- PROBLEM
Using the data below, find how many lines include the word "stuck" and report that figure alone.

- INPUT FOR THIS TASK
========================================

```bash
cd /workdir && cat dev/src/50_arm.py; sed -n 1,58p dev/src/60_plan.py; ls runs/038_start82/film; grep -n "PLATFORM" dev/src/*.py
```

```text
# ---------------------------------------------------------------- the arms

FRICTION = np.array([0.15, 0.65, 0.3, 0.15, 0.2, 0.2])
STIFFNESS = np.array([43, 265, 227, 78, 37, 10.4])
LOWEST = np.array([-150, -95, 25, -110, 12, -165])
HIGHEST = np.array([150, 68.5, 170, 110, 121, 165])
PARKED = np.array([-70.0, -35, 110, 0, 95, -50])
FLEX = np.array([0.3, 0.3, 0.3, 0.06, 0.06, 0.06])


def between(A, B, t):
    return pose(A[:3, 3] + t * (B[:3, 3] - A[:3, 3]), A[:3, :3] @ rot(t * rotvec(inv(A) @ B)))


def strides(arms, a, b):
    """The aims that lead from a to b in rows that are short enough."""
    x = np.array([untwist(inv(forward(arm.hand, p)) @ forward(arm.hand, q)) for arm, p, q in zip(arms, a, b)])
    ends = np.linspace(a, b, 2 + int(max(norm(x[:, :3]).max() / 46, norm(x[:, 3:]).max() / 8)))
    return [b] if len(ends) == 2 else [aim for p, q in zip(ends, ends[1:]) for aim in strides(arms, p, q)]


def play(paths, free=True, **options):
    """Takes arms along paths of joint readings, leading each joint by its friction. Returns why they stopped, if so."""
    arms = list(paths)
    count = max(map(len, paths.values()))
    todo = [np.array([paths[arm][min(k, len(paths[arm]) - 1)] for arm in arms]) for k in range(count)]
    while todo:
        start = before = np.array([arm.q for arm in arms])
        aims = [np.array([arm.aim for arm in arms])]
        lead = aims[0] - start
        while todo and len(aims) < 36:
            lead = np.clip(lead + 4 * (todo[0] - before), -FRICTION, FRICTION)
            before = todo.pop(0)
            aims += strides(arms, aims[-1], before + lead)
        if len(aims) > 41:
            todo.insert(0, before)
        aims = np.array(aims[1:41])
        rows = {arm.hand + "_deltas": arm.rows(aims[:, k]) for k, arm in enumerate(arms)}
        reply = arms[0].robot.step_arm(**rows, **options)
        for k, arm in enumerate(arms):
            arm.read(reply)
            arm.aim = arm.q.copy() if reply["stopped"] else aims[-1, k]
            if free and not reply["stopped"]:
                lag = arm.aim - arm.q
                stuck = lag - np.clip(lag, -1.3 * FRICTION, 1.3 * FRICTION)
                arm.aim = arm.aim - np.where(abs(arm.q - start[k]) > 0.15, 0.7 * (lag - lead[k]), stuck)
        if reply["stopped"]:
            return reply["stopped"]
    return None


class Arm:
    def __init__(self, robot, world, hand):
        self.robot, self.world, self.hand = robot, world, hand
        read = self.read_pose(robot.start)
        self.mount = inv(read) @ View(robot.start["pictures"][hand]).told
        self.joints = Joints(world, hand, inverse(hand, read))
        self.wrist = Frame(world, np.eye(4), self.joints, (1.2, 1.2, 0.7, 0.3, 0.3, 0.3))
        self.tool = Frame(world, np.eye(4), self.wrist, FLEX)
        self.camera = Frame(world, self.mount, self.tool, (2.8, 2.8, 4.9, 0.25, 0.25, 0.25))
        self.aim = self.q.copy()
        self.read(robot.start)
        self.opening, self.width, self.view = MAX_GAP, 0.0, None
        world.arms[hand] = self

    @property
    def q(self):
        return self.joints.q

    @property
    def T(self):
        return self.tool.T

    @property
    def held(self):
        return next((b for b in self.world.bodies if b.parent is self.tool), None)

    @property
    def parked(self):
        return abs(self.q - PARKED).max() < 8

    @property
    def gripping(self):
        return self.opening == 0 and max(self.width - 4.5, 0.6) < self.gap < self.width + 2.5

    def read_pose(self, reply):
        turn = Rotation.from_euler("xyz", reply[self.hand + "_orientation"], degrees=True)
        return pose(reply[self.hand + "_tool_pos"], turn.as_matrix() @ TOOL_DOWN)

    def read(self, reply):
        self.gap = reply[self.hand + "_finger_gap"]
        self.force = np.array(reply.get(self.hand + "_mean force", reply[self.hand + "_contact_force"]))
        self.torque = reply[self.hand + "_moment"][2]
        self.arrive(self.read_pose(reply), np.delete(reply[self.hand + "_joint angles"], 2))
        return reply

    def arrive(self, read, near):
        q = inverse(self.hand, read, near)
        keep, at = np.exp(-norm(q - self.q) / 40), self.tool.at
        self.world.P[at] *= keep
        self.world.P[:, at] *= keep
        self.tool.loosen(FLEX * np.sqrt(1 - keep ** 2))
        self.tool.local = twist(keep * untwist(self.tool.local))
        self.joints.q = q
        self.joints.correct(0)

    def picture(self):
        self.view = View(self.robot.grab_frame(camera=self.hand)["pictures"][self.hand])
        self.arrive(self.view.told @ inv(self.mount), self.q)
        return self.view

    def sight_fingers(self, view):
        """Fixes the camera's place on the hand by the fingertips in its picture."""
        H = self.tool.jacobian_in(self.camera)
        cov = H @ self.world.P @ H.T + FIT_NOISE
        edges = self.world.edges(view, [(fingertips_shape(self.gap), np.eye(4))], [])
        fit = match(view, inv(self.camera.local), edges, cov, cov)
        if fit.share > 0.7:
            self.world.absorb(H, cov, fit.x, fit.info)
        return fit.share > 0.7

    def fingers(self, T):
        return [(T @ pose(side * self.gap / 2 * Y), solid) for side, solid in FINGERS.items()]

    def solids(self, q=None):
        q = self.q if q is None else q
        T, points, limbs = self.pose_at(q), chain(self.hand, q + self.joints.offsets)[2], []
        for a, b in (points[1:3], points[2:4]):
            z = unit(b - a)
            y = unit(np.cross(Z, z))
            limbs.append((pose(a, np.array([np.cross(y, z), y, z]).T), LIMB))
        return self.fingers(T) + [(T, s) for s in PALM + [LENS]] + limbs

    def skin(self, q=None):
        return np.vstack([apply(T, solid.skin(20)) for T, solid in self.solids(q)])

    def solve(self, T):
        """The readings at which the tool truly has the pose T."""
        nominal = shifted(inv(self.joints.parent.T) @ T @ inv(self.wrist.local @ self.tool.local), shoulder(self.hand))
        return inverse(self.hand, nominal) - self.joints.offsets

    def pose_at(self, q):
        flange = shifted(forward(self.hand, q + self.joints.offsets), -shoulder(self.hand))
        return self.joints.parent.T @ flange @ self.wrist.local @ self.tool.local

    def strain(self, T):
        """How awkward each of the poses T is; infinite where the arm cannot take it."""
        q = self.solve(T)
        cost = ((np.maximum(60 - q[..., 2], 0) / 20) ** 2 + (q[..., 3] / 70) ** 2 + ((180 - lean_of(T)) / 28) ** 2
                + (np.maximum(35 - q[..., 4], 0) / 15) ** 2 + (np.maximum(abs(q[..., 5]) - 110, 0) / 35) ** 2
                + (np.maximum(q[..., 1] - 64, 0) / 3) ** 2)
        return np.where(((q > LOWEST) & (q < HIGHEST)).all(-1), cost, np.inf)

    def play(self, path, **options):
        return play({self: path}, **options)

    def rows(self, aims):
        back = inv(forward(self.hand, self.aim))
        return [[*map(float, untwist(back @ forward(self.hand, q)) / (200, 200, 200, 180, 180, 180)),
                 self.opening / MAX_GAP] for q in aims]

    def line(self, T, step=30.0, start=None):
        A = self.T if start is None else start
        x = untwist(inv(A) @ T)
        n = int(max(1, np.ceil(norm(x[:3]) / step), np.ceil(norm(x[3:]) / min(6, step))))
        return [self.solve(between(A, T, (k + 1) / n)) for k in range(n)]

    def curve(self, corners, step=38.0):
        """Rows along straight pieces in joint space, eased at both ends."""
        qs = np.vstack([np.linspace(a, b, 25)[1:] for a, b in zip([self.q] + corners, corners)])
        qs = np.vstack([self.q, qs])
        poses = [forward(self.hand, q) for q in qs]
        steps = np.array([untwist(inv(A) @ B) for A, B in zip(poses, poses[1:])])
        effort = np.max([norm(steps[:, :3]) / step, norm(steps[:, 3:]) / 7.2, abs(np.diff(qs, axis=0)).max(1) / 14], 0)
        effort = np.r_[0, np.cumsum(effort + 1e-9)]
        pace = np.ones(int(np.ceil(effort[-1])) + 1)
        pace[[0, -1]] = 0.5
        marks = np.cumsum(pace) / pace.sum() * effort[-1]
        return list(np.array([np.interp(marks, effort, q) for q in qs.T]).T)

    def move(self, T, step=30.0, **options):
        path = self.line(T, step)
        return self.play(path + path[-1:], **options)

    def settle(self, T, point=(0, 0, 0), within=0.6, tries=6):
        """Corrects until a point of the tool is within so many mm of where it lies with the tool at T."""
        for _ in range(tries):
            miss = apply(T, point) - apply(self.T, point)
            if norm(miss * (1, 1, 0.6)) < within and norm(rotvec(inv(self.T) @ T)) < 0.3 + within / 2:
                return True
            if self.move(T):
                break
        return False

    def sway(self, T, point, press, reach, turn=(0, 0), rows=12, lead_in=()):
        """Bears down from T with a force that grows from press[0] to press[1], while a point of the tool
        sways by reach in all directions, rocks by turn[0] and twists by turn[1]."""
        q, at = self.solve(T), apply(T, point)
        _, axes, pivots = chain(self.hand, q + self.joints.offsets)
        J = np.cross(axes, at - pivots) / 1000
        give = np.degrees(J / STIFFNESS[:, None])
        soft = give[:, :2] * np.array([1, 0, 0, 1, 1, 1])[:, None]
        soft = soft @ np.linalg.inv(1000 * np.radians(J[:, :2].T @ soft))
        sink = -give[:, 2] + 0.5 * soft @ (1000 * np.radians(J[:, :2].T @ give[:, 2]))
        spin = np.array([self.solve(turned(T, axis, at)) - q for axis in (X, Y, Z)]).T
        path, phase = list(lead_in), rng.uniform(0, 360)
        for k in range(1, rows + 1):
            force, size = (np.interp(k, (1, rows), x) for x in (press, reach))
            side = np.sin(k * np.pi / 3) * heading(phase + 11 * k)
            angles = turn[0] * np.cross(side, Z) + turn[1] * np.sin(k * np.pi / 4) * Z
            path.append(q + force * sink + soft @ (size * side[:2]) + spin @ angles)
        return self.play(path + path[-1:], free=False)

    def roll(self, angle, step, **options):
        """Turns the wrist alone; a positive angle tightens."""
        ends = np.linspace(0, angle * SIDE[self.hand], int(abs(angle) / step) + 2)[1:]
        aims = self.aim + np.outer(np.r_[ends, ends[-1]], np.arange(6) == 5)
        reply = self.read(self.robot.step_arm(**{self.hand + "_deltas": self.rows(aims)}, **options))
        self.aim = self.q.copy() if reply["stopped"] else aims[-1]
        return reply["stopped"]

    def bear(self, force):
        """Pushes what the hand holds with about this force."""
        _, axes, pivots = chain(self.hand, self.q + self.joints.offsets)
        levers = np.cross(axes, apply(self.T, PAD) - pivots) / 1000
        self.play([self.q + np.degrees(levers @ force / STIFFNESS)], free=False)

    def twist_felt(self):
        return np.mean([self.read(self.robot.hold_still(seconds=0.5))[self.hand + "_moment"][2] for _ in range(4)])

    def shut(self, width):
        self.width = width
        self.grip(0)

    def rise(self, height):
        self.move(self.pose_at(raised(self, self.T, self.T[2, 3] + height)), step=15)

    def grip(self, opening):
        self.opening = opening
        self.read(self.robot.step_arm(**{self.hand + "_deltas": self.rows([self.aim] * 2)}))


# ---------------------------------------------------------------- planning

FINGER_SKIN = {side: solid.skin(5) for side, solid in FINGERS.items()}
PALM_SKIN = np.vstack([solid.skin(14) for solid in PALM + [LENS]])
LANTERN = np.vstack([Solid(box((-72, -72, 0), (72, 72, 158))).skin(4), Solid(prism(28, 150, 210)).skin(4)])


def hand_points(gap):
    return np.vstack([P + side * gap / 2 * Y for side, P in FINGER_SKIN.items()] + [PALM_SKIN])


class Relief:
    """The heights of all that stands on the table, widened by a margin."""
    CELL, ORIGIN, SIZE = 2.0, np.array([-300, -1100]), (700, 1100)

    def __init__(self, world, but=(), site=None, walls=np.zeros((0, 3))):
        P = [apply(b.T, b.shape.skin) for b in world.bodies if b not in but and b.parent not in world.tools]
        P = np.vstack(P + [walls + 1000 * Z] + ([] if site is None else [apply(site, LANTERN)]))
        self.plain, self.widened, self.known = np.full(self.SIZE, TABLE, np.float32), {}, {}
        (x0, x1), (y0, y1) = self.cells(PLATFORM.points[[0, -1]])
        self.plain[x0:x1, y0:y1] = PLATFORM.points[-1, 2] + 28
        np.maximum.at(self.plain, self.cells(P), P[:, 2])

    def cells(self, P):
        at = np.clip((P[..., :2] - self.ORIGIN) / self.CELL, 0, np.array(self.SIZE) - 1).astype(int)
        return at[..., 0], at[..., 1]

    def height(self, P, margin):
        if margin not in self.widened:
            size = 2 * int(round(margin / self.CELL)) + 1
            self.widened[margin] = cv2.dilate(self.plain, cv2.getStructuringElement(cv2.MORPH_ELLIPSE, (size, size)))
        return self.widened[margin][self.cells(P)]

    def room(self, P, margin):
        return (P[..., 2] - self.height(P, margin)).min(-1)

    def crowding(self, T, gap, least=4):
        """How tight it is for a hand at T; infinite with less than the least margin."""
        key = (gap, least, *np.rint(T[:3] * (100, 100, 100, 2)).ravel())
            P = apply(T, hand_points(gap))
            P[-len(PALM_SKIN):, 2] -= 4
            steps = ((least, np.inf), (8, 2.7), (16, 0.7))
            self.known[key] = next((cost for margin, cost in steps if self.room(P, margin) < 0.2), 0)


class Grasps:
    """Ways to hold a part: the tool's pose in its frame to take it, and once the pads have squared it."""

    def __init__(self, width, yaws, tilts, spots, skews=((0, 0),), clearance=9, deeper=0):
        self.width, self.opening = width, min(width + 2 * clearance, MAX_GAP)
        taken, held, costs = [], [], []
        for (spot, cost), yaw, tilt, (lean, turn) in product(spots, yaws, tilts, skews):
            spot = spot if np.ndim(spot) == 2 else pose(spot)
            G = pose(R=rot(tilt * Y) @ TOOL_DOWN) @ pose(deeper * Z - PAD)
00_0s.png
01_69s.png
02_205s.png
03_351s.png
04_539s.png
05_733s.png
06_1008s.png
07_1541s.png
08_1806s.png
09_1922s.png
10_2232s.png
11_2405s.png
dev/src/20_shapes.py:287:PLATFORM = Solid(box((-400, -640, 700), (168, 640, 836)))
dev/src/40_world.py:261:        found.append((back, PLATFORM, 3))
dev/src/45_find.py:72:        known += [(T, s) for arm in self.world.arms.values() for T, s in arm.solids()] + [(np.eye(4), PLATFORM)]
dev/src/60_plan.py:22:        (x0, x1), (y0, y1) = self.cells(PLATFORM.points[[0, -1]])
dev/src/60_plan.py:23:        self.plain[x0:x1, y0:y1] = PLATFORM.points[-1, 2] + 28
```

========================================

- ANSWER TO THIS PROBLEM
2